On connaissait les serious games, les "jeux sérieux", dans le domaine de l'éducation, de l'entreprise, de la communication. Moins ceux destinés à la santé. En France, il y en a une dizaine reconnus par l'agence nationale de sécurité du médicament (ANSM). La plupart sont destinés à faire avancer la recherche notamment pour les maladies du cerveau.

Certains de ces serious games sont testés à l'Institut Claude Pompidou de Nice, l'un des vingt-sept Centres Mémoire de Ressources et de Recherche en France. L'objectif : favoriser l'interaction entre nouvelles technologies et soins des patients atteints d'Alzheimer, dès le diagnostic.

Par exemple, un jeu sur tablette propose aux patients de chercher dans un refrigérateur virtuel les ingrédients pour cuisiner une pizza. "Ca nous permet de fournir aux malades un outil pour faire travailler la mémoire et la capacité à planifier des actions dans le bon ordre", explique Pierre-David Petit, l'un des chercheurs du centre. Le problème c'est que chez les personnes âgées, il y a certaines réticences à pianoter sur un écran. Georges, un niçois de 77 ans, n'est pas convaincu.

C'est sympa mais je ne le referai pas chez moi.
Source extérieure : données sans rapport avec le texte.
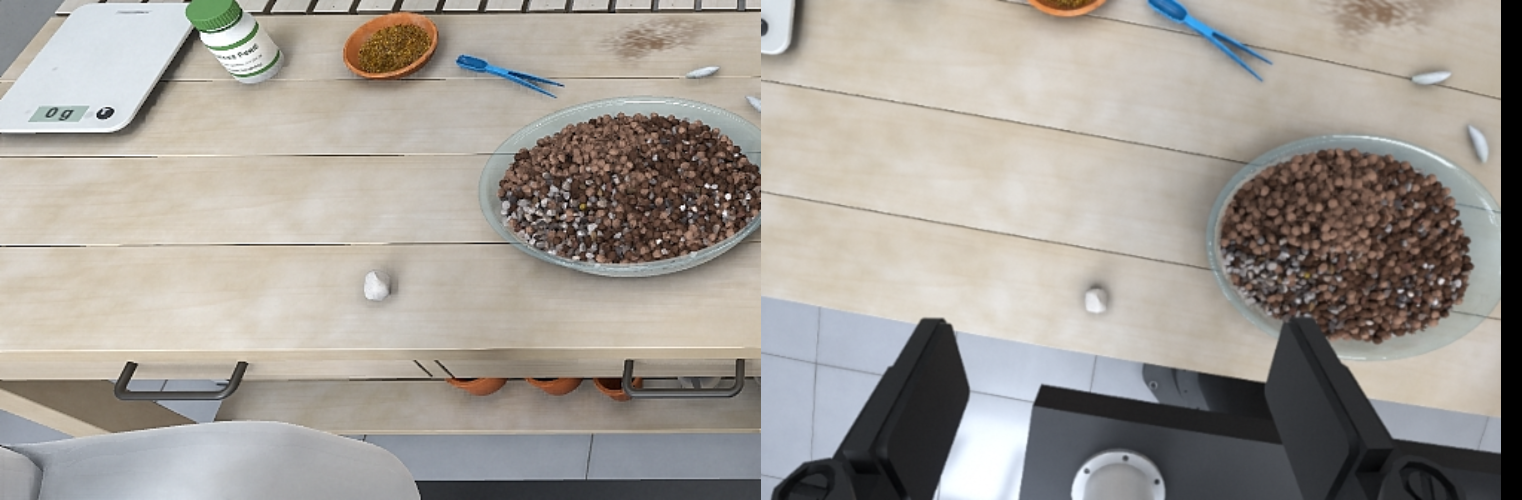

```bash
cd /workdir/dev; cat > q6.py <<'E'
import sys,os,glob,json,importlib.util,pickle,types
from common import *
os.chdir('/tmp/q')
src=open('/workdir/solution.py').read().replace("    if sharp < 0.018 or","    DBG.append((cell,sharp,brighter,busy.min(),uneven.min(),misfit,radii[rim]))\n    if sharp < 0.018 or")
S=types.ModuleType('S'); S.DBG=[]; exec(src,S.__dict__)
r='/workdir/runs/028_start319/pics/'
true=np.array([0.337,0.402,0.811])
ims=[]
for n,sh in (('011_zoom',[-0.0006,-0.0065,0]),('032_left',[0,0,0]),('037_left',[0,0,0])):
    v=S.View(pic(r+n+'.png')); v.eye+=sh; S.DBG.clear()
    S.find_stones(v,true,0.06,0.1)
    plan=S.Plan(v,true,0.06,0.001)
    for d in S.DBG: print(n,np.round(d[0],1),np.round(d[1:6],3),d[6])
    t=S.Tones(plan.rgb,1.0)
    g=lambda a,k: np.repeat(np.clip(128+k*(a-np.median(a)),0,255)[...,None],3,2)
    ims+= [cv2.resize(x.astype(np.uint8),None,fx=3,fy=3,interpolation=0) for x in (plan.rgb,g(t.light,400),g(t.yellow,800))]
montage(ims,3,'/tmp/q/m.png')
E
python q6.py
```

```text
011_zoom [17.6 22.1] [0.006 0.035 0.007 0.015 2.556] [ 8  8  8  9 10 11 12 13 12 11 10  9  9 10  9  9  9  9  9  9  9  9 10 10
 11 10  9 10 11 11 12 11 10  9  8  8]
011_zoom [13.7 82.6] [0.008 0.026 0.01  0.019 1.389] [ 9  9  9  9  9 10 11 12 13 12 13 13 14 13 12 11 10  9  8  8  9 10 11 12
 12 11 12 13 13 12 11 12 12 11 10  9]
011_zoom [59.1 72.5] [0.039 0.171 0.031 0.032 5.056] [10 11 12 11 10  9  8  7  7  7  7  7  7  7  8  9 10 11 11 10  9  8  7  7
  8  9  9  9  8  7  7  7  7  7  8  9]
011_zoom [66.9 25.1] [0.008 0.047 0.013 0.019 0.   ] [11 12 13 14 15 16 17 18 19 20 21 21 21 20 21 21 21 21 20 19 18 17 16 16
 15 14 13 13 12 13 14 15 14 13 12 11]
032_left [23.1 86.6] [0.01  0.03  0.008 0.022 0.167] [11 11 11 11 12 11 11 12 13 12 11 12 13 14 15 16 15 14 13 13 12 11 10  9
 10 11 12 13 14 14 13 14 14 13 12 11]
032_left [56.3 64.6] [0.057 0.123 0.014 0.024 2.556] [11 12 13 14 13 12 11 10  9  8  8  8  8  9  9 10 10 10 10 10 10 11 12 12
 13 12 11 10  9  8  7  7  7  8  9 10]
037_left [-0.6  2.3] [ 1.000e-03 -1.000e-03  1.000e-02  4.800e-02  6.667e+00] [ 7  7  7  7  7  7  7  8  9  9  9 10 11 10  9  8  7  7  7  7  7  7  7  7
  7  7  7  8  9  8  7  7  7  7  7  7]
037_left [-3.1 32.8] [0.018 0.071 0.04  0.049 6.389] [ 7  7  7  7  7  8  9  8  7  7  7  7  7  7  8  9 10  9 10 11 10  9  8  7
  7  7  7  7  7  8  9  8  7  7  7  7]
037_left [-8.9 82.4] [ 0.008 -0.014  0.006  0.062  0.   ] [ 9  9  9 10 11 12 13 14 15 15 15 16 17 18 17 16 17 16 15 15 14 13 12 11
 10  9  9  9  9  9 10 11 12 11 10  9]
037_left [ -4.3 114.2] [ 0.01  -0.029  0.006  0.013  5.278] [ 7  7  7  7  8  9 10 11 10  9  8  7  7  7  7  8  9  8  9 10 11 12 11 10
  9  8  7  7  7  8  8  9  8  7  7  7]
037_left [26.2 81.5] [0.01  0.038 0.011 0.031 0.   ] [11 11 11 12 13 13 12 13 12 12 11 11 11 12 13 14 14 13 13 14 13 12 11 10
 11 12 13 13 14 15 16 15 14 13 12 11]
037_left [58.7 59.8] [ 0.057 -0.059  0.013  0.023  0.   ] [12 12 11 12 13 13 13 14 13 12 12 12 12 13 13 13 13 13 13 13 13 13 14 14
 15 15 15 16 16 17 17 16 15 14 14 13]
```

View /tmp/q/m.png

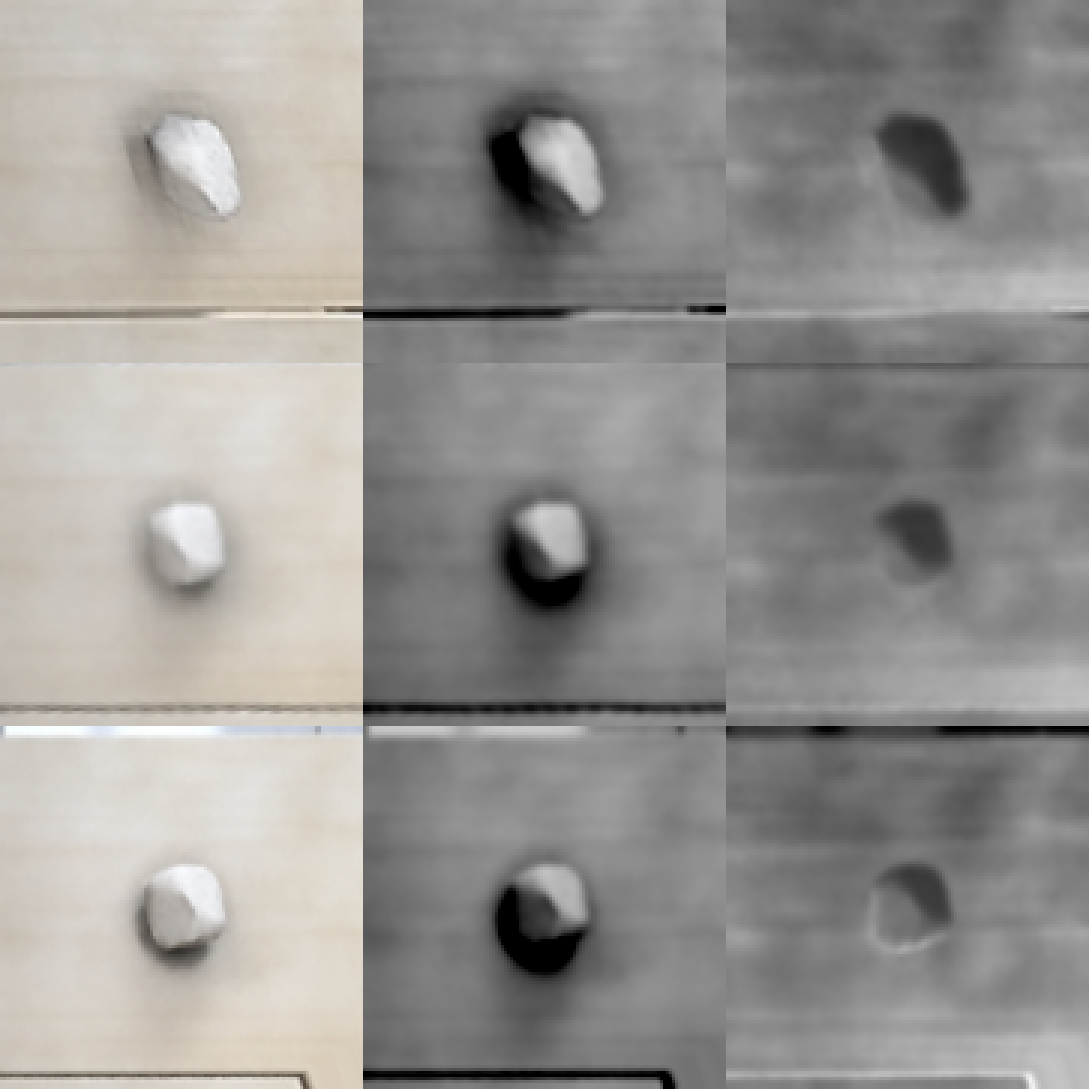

A mon âge, j'ai autre chose à faire.


 

La plupart des patients du centre finissent quand même par se laisser convaincre. Ils repartent avec une tablette prêtée pour un mois. Et chaque semaine, leurs résultats sont retanscrits en données chiffrées interprétables par le médecin qui peut ainsi évaluer les progrès ou au contraire les régressions du patient. "Les serious games permettent de lutter contre l'apathie des malades c'est-à-dire la perte d'initiative, de motivation", assure le docteur Philippe Robert, directeur de l'institut Claude Pompidou.  

C'est très fréquent dans la maladie d'Alzheimer. Au contraire, grâce aux jeux, la compétition, le loisir, les patients sont remotivés.


 

La plupart des serious games dans le domaine de la santé sont fabriqués à Paris dans le premier laboratoire commun de recherche en e-santé,  Brain e-novation. Il s'agit d'une collaboration entre, d'une part l'Institut du Cerveau et de la Moelle de l'hôpital de la Pitié Salpêtrière; et d'autre part le groupe Genious, un développeur de serious games.

Parmi les jeux les plus récents : Voracy Fish, un jeu de réeducation des membres supérieurs pour les personnes hémiplégiques qui ont été victimes d'un AVC, un accident vasculaire cérebral. Le serious game fonctionne avec une camera Kinect. "Le patient fait des mouvements très précis", explique Pierre Foulon, chargé de la e-santé au sein du groupe Genious. "Disto, c'est-à-dire la main qui s'éloigne du corps, ou proximo, la main qui revient vers le corps. Et il peut faire travailler son bras malade en s'aidant avec sa main saine".

Voracy Fish, l'un des serious games developpés par le groupe Genious

L'idée c'est surtout de permettre aux patients de faire des économies. "Quelqu'un qui ramène sa santé à domicile a moins de coût de déplacement, et encombre moins les plateaux de réeducation", détaille Pierre Foulon. Et ça n'est pas négligeable quand on sait que le coût sociétal des maladies neurologiques en Europe est évalué à 200 milliards d'euros par an.

Le serious game Ehpad'panic permet de former le personnel des maisons de retraite.